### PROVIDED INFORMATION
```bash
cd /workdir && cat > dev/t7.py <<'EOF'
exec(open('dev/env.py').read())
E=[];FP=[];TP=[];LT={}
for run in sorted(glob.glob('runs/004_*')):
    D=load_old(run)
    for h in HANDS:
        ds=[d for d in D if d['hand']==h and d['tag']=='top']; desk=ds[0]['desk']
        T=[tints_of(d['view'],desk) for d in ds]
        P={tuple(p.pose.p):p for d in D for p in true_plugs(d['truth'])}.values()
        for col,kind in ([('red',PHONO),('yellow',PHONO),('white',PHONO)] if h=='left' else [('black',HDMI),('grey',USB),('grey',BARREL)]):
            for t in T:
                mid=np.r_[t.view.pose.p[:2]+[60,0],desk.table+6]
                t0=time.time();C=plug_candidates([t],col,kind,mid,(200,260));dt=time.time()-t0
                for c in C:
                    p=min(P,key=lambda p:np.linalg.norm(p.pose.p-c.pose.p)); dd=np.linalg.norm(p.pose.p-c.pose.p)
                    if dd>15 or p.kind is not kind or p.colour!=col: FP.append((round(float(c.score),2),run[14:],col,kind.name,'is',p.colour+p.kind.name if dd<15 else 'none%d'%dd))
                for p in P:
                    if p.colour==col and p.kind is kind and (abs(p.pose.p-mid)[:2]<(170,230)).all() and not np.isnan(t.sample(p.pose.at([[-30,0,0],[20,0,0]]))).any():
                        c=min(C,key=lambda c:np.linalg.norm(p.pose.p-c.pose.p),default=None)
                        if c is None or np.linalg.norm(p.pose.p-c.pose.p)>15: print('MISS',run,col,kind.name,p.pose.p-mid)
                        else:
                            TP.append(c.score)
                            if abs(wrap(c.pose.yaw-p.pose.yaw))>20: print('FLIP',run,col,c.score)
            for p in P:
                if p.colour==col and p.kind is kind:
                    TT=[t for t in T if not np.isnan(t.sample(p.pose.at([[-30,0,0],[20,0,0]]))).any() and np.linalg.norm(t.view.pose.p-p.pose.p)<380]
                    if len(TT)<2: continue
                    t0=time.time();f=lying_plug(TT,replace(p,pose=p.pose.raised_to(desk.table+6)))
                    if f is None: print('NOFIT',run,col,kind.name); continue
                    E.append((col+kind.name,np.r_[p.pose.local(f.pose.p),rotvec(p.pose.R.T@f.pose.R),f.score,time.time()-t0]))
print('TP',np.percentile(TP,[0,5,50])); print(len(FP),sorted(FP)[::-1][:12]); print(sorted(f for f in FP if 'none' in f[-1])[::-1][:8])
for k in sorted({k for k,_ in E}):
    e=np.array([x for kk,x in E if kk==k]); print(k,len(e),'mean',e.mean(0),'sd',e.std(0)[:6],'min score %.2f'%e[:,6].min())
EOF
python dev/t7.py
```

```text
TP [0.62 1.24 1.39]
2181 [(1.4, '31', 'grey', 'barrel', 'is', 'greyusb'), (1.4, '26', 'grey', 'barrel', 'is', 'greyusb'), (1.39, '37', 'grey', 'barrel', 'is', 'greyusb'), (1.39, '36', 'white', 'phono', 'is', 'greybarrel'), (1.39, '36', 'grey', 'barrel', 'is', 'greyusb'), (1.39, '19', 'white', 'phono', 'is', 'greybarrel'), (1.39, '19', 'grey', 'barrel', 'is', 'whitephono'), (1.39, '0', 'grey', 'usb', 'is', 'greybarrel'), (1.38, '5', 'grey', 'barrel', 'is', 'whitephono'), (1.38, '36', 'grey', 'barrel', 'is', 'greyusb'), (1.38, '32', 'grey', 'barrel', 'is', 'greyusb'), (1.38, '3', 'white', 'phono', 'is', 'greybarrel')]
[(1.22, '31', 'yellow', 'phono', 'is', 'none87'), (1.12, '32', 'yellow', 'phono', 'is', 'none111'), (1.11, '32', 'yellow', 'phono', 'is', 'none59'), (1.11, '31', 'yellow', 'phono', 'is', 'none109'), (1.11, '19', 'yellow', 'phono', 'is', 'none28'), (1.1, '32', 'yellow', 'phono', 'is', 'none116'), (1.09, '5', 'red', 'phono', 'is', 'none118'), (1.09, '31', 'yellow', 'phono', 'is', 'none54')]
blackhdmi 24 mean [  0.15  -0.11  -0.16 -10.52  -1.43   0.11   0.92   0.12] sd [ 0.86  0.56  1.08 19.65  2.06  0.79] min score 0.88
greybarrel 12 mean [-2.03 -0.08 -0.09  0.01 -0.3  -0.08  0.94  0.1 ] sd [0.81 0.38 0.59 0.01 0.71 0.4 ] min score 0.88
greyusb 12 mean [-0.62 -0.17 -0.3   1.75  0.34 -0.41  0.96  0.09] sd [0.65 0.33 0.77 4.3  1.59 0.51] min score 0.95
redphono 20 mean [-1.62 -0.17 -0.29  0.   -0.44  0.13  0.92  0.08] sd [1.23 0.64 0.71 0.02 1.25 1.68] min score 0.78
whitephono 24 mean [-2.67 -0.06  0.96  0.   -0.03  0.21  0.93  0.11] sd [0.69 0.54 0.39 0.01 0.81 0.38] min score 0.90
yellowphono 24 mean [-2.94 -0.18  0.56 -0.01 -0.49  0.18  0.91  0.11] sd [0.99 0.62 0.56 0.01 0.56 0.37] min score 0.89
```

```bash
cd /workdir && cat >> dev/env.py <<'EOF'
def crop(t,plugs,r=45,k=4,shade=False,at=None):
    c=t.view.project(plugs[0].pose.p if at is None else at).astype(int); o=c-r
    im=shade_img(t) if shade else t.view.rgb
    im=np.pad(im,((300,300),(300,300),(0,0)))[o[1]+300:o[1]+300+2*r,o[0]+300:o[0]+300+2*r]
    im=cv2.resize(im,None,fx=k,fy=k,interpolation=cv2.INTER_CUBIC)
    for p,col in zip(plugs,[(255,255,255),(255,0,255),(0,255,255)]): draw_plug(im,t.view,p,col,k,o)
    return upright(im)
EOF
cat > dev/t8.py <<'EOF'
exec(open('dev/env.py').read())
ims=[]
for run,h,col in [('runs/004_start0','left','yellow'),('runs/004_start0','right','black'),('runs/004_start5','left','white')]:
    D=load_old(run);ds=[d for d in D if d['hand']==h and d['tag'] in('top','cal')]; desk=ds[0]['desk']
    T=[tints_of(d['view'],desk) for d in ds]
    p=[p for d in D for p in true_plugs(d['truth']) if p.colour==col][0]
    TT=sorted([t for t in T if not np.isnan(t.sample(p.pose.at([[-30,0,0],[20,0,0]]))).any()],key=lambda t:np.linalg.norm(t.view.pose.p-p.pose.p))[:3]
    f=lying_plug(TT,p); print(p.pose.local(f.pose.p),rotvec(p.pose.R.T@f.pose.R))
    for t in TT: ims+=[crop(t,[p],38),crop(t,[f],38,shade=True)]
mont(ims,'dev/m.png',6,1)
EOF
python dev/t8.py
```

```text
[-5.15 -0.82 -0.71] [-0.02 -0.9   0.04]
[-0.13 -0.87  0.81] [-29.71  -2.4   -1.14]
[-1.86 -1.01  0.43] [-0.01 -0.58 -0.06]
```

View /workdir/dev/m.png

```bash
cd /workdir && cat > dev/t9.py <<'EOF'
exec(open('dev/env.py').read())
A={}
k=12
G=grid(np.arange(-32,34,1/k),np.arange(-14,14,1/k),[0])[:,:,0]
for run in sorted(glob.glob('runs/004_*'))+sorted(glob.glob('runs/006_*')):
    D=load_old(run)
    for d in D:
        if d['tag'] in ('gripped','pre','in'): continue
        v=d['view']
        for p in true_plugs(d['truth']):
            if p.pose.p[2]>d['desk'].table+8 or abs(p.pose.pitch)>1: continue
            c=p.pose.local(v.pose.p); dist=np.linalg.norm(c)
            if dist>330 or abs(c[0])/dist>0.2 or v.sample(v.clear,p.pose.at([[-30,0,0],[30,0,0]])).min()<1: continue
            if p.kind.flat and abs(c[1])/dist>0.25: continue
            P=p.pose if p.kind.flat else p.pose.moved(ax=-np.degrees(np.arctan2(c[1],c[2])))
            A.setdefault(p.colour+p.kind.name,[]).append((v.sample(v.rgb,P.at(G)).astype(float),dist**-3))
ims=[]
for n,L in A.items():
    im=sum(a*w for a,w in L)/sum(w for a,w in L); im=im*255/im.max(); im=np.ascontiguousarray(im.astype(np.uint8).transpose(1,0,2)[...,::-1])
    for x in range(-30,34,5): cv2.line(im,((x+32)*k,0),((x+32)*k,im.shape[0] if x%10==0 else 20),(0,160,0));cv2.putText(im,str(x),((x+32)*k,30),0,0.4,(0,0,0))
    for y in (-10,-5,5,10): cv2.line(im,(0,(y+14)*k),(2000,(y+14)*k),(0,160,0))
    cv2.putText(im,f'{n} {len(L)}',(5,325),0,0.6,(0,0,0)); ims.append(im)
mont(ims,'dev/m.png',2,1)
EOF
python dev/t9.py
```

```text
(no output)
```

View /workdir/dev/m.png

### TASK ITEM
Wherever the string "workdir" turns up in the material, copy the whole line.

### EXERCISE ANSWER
cd /workdir && cat > dev/t7.py <<'EOF'
cd /workdir && cat >> dev/env.py <<'EOF'
View /workdir/dev/m.png
cd /workdir && cat > dev/t9.py <<'EOF'
View /workdir/dev/m.png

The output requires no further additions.